The Sag Harbor Bus Tangle: Report Doesn't Satisfy
Thirteen months ago, the Sag Harbor School Board decided to hire a consultant to tell them if the six school bus routes could be reconfigured so they could make more frequent stops to pick up more kids without it costing any more. Their hire was Transportation Advisory Services, a highly recommended outfit with an office on a small street in the Upstate small town of Walworth, 20 miles east of Rochester. The base fee would be $11,850, the Sag Harbor Express reported, and the job would include a complete survey of improvements and changes that might be made to better the service.
Last week, the report was presented to the board. So it took 13 months to get the approvals needed for the hire, the contract signed, the work done, a report written up, a transportation subcommittee to review it and then to get to the meeting.
And some of the board members were unhappy with the report, according to the Sag Harbor Express.
“I thought we were going to get some out-of-the-box thinking by getting some fresh eyes, and that didn’t happen,” said board member Susan Lamontagne.
“I was expecting some of those same things,” said School board President Diana Kolhoff.
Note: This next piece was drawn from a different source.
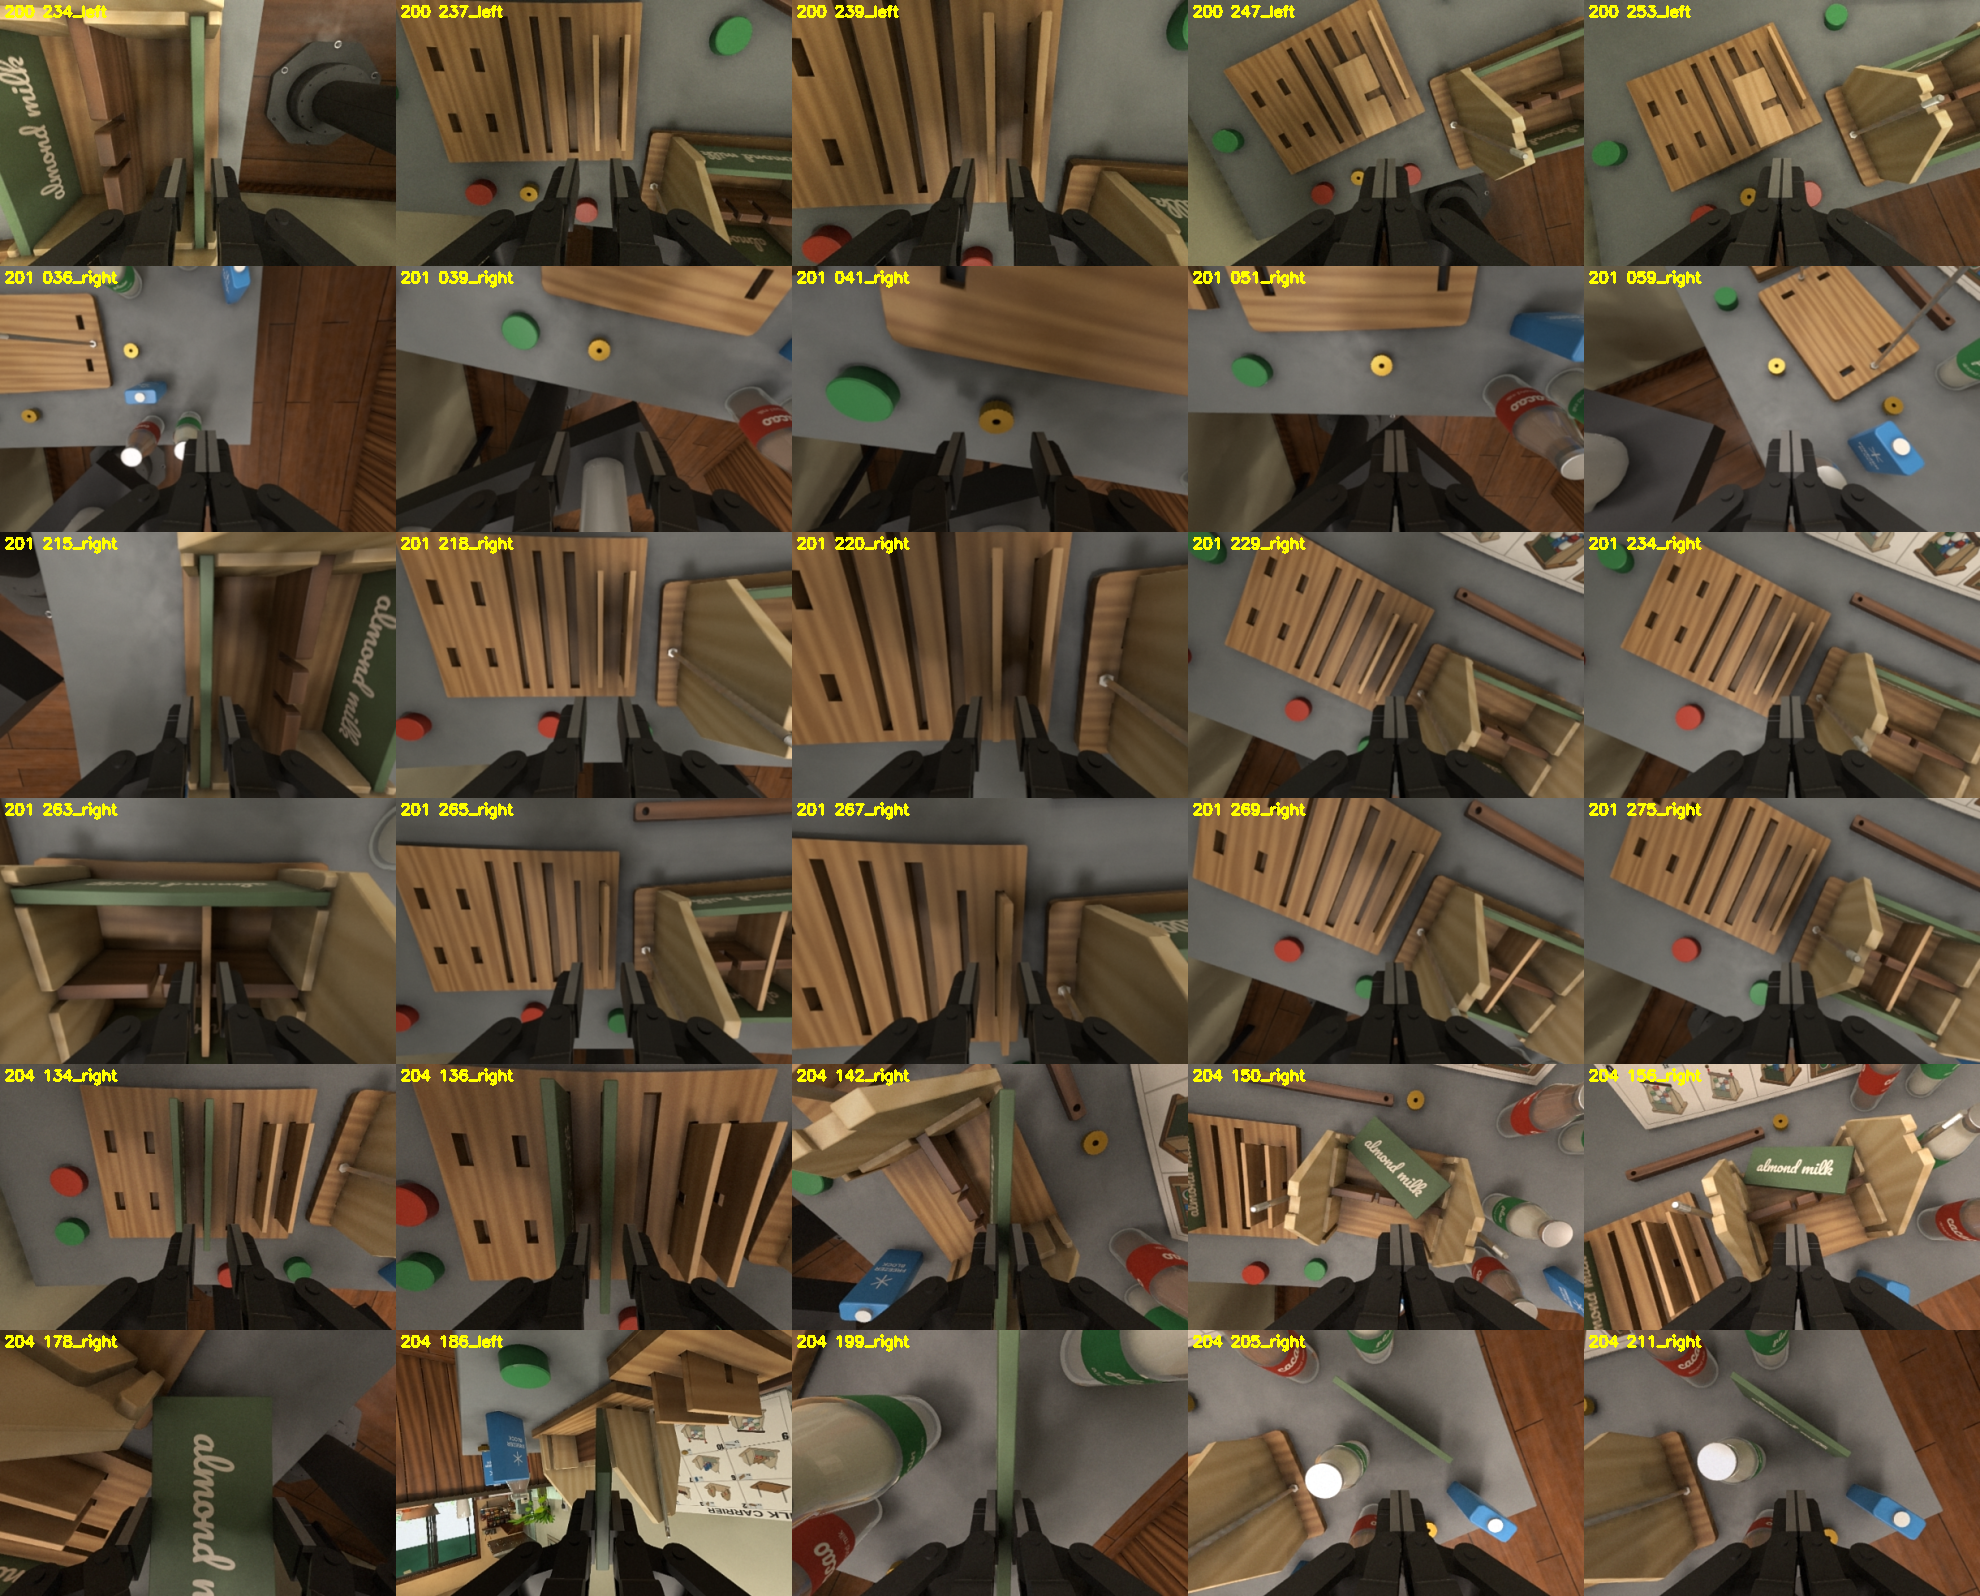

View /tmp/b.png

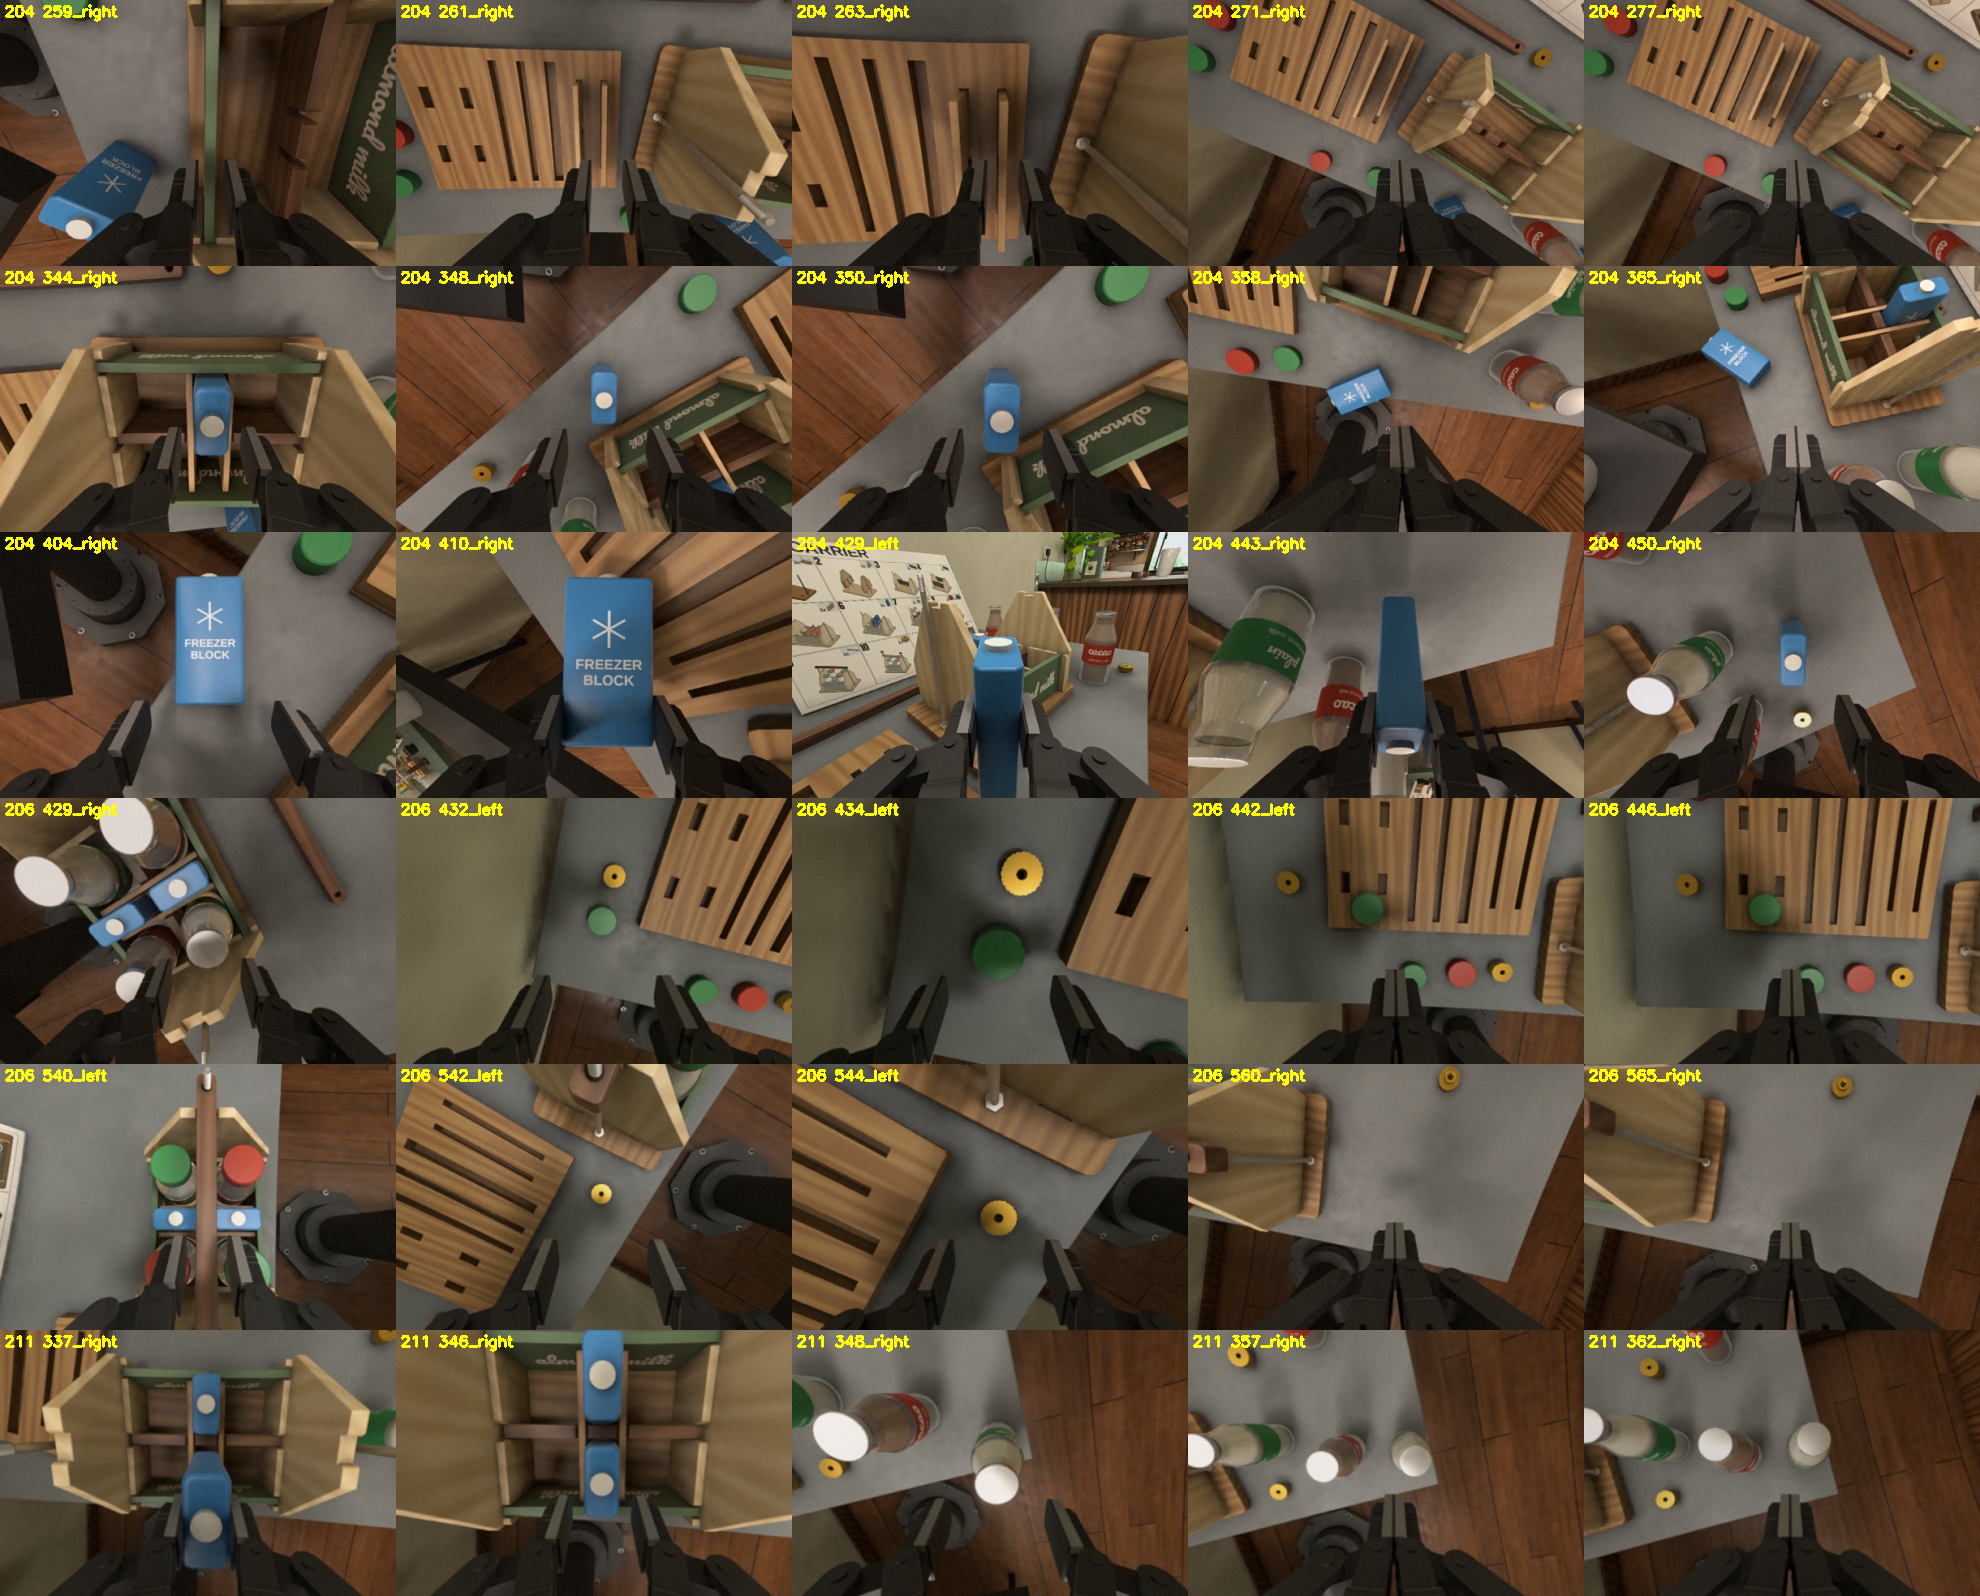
The report, again according to the Sag Harbor Express, did suggest that one bus start its route five minutes earlier, which would make it unnecessary to have another particular bus. But then it proceeded to suggest numerous things the board was already doing—using a particular software, replacing old busses in a timely fashion, adding bus stops closer together, and so on and so on.
Anyway, the main thing was the mathematics of how many busses going how many miles an hour on which particular routes making how many stops had been done in a timely fashion, so that was important.
But I was wondering if the seniors at the high school could have been tasked to tackle this mathematical problem. They’ve gone through adding and subtracting and multiplication and algebra, maybe even a little trigonometry, I think, if math today is anything like it was when I went to high school. And it wouldn’t have cost $11,850 and taken 13 months. A plaque could have been awarded.
Is it possible some parents on the school board do not think their high school kids are smart enough to tackle this? Just asking.